Death and the dry bones

I’ve always loved the Highlander. It tells the story of an immortal hero who fights against other immortals with the victor gaining the power of the loser. They can’t die in the sense that we imagine. Unless they lose their head they will continue to live forever. I often think that we strive desperately for immortality; to escape death; to live without worry of what comes next. I wonder if this present life is worth holding onto.

The pain of loss and the inevitability of it are devastating. Our response is critical to this reality. Unfortunately, our reaction is often to avoid the topic. To selectively avoid the inevitable future and embrace our planned future. We busy ourselves planning our best life now and ignoring what we know will happen. We are going to die. But the striving to live keeps us moving forward. The drive for knowledge compels us to look beyond what we think is possible…towards immortality.

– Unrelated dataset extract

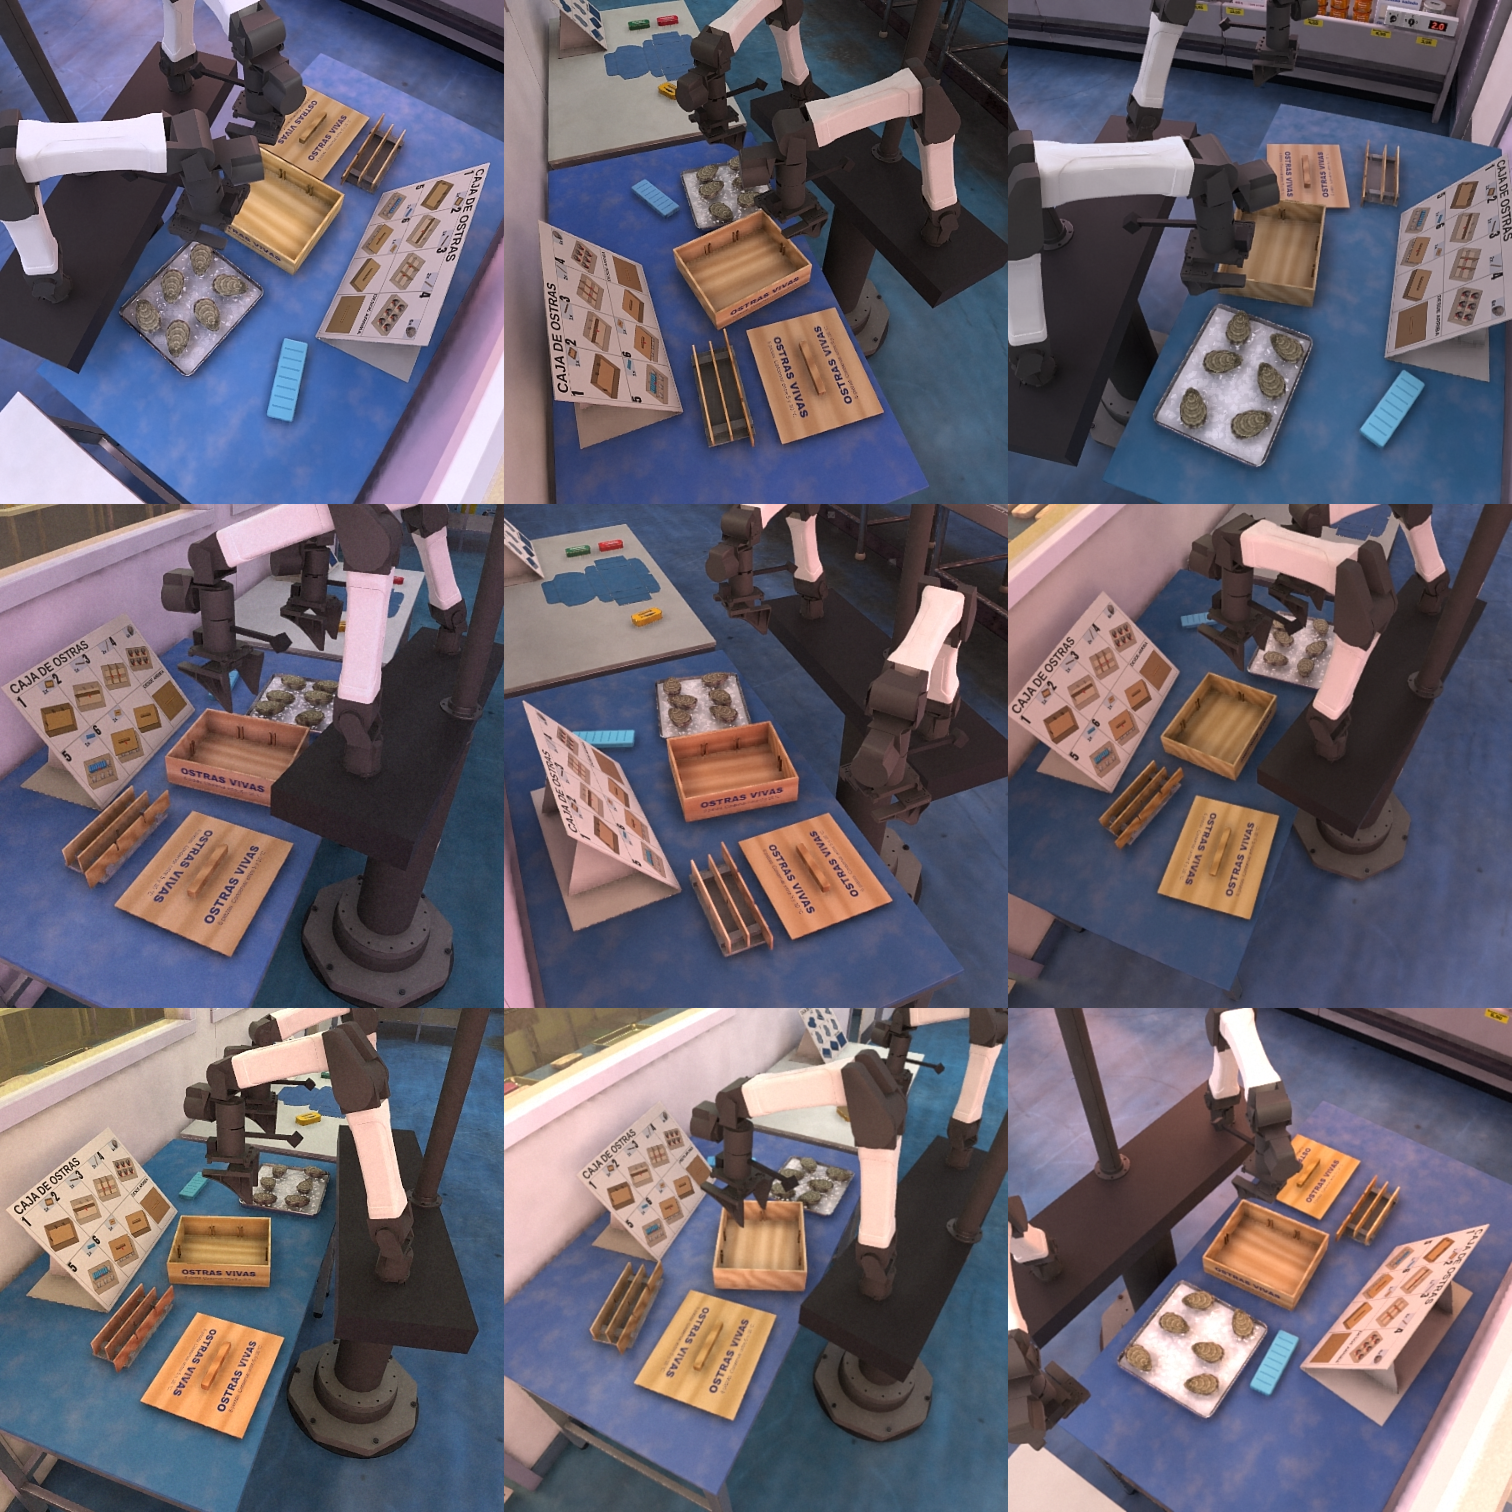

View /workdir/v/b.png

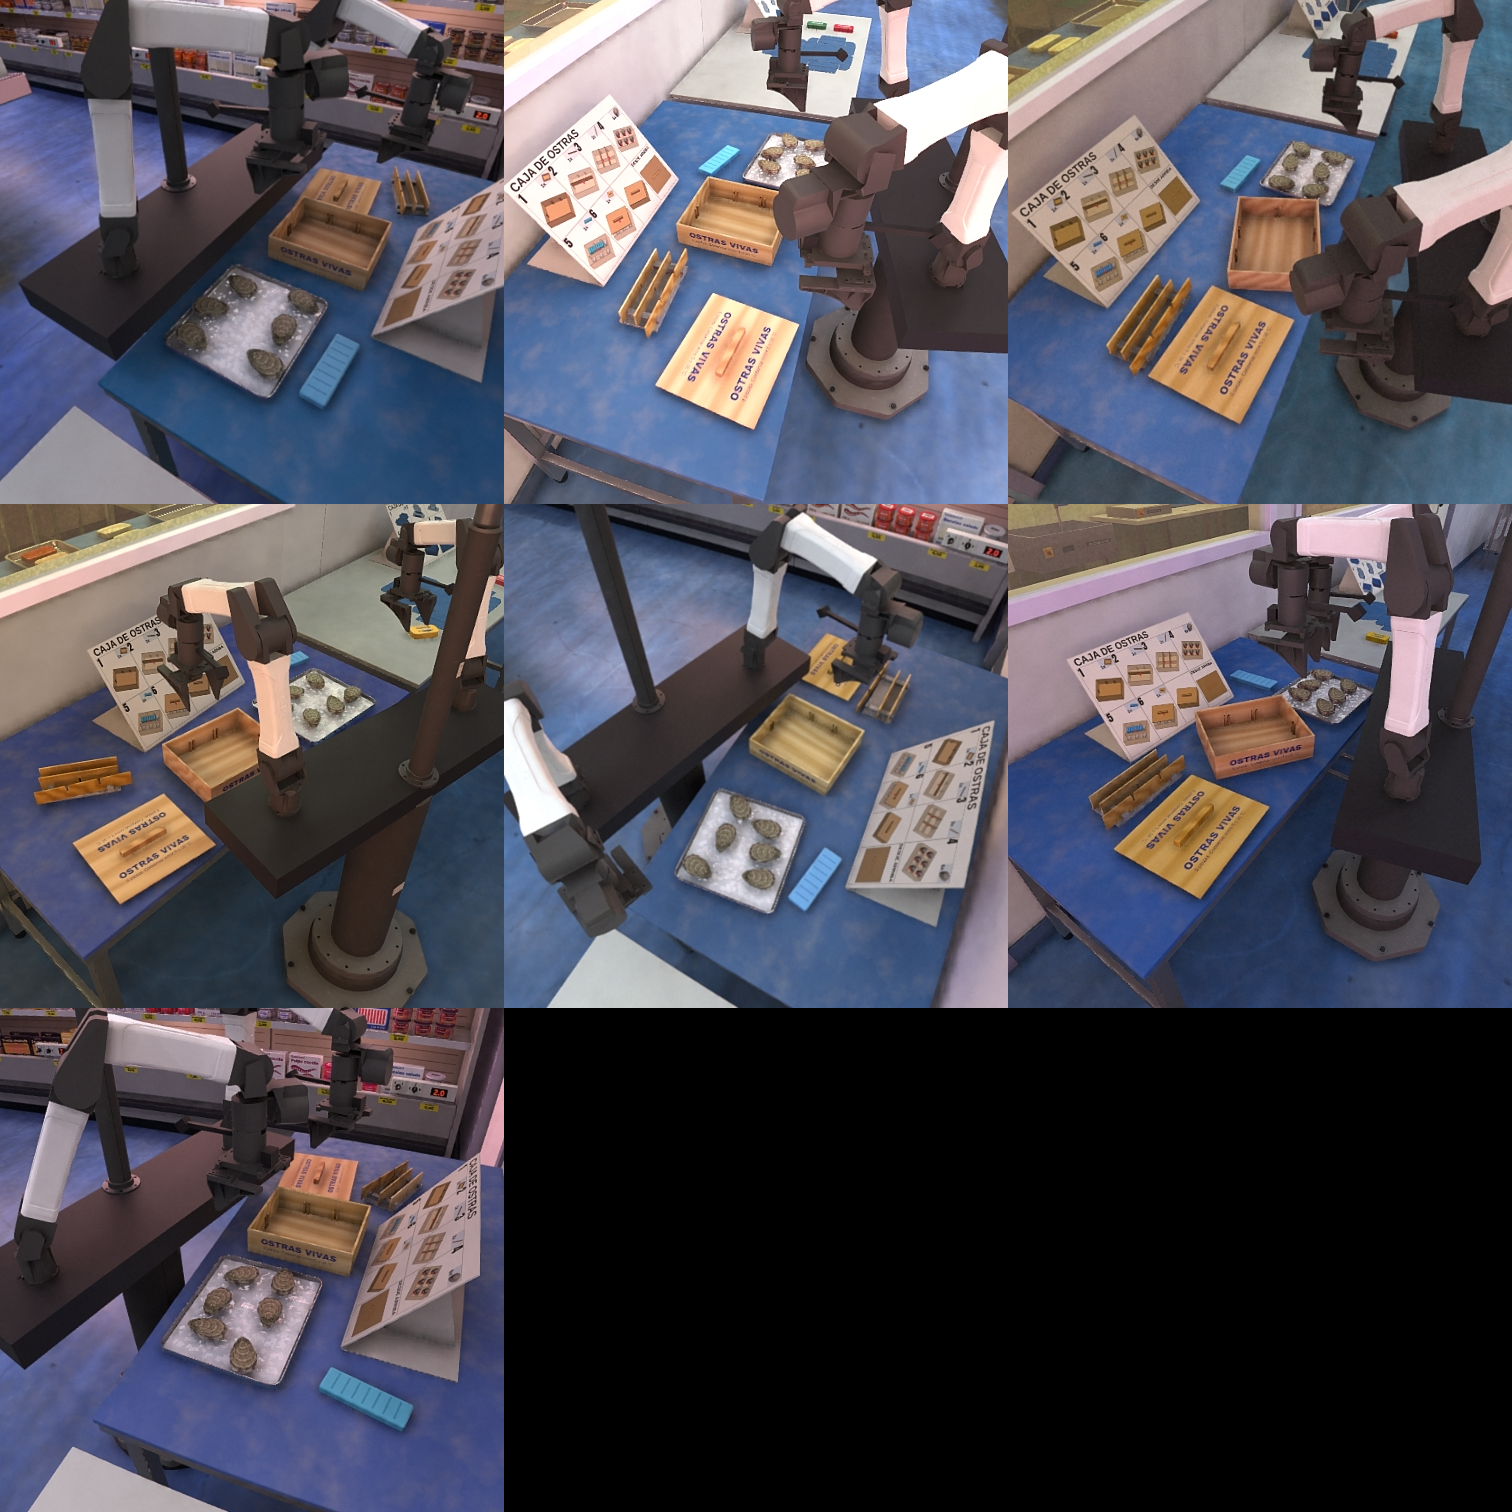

If we gather enough information, can we avoid dying? Can we take in so much information that we become immune to the void of death? The wisest man to ever live, Solomon, sought out this answer. At the end of his journey, this is what he found:

I the Preacher have been king over Israel in Jerusalem. And I applied my heart to seek and to search out by wisdom all that is done under heaven. It is an unhappy business that God has given to the children of man to be busy with. I have seen everything that is done under the sun, and behold, all is vanity and a striving after wind. Ecclesiastes 1:12-14

Solomon sought out all there is to know and came away from it knowing that life is an “unhappy business”. He asks what we gain by all of our work and doing. He calls it chasing after the wind. Perhaps this is what we try to do when we seek to extend our life on earth. We chase after a changing and unpredictable future; fight against a current stronger than ourselves. We try to hold on to what God has said will pass away.

 Heaven and earth will pass away, but my words will not pass away. But watch yourselves lest your hearts be weighed down with dissipation and drunkenness and cares of this life, and that day come upon you suddenly like a trap. For it will come upon all who dwell on the face of the whole earth. Luke 21:33-35

Even the Highlander feels the sting of death. He watches the people he loves age and dies. His life can become meaningless as the relationships he holds dear crumble with time. Why cling so desperately to what will pass away? Are we so afraid of death that we hold onto a miserable life? One day we will die. And all that matters now is finding the truth of what happens afterward. We need to know if this is all worthless. If our life is wind-chasing.

What we live for now either carries on in this world or is saved for the next. We know the substance of this life. We can use our senses to tangibly interact with our surroundings. Reality is then shaped by the observable. Meaning is ascribed to the things we can control. Leaving a legacy is paramount to our eternal existence. While we may not live on ourselves, the memory of our accomplishments does. It is utterly selfish.

The Christian life is one of sacrifice and selflessness if we indeed carry it out appropriately. The goal of a Christian can and should be to walk selflessly on earth for a reward in eternity. It is fundamentally opposed to a culture built on leaving a legacy. Where one view is selfish, seeking it’s rewards now; the other seeks to benefit others at the cost of tangible rewards. The reward of the Christian life is salvation. It is an acknowledgment that we are hopelessly lost and an acceptance that this life will end. Christ is the way, the only way, to eternal life. A life outside of death and outside of pain. Through Christ, death has been defeated.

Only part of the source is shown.